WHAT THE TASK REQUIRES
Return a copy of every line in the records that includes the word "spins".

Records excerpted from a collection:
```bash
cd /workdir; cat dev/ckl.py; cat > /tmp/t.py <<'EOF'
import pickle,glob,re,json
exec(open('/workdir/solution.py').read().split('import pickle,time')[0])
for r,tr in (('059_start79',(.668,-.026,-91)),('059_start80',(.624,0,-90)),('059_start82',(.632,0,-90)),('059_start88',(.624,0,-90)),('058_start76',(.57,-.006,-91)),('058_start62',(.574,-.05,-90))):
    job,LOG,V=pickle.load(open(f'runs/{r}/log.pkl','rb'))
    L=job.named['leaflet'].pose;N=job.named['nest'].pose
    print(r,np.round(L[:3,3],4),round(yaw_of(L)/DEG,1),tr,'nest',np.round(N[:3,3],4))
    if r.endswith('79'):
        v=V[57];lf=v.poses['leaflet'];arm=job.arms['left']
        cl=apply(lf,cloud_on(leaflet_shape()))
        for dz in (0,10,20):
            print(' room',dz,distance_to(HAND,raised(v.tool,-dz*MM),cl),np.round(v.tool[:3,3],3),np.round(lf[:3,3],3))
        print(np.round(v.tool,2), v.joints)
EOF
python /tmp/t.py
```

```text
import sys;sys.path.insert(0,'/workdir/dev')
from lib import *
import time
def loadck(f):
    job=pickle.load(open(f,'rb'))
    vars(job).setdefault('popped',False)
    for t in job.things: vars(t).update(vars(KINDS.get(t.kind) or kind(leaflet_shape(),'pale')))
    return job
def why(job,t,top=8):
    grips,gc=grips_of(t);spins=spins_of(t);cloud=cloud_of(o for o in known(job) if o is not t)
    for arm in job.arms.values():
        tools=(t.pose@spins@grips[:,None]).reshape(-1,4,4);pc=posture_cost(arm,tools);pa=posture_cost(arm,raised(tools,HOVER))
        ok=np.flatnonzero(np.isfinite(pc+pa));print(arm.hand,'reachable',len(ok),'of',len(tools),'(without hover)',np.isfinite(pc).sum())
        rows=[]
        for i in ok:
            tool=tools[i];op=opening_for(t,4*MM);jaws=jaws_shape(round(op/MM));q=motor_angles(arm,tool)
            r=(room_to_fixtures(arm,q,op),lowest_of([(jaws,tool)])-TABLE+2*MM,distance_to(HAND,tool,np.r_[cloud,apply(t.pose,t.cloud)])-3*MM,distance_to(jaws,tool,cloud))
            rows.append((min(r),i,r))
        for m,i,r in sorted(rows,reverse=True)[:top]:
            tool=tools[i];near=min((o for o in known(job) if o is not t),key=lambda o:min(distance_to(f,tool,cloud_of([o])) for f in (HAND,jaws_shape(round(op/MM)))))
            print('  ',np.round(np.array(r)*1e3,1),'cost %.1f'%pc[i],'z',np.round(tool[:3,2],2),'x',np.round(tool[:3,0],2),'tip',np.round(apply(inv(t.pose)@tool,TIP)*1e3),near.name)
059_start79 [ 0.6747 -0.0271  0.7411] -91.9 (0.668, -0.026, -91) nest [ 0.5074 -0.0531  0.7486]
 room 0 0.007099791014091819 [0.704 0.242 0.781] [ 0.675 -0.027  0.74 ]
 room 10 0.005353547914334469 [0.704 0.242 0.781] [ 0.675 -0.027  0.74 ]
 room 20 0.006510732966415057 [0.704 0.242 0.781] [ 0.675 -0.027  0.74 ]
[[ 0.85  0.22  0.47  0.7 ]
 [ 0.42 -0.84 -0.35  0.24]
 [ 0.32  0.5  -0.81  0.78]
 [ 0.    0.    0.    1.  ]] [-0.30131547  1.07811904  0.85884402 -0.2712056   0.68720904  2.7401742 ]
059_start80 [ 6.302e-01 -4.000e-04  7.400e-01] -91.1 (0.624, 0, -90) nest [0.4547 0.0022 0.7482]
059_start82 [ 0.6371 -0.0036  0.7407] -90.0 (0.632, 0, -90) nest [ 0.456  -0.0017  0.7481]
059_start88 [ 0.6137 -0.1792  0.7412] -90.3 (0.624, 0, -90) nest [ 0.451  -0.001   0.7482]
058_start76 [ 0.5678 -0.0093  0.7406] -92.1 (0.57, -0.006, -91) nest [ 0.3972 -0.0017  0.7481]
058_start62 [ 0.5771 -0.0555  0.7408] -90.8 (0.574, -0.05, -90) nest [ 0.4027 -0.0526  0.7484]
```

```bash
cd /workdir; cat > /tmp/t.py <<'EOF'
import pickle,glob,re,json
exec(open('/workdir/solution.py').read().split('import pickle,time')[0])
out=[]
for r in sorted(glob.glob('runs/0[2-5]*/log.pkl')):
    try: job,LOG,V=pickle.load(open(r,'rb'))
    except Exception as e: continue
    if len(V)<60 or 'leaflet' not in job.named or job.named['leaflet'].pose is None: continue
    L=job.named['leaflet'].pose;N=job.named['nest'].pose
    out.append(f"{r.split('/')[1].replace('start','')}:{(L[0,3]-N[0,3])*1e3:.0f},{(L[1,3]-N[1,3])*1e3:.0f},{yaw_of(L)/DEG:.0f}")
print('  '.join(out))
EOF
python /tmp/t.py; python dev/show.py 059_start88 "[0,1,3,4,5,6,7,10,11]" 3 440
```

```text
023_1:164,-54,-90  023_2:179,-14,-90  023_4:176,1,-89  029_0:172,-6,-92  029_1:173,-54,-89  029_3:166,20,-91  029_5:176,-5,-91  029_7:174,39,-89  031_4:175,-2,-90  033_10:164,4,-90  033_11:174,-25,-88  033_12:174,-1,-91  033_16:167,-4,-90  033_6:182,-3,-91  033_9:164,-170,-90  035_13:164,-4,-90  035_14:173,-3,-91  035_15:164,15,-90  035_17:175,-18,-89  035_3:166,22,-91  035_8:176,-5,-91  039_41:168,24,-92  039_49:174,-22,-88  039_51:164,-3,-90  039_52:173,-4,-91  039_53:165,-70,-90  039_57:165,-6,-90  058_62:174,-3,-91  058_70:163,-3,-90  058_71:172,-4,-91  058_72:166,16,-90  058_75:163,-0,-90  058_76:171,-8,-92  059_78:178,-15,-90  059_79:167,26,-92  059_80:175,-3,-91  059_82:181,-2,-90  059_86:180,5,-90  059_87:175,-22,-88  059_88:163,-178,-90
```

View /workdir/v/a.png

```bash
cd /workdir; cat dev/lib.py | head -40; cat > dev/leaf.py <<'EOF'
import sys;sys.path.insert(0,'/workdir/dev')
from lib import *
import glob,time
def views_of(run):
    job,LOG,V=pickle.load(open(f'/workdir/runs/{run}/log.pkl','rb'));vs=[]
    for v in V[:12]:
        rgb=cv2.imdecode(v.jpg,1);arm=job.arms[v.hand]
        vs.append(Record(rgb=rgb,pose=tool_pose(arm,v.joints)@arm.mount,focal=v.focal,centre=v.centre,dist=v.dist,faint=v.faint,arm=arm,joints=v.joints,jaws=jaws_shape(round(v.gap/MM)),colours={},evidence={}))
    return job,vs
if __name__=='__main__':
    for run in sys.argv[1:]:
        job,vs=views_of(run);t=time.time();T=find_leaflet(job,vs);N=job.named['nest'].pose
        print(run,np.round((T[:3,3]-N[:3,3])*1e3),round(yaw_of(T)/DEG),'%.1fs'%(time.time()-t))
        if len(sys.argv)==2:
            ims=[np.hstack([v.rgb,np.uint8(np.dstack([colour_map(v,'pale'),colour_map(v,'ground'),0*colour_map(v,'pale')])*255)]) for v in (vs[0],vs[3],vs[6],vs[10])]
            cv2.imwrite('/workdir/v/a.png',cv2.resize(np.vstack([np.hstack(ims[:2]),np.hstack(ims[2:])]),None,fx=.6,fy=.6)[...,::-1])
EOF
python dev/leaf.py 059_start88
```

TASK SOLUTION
    grips,gc=grips_of(t);spins=spins_of(t);cloud=cloud_of(o for o in known(job) if o is not t)
        tools=(t.pose@spins@grips[:,None]).reshape(-1,4,4);pc=posture_cost(arm,tools);pa=posture_cost(arm,raised(tools,HOVER))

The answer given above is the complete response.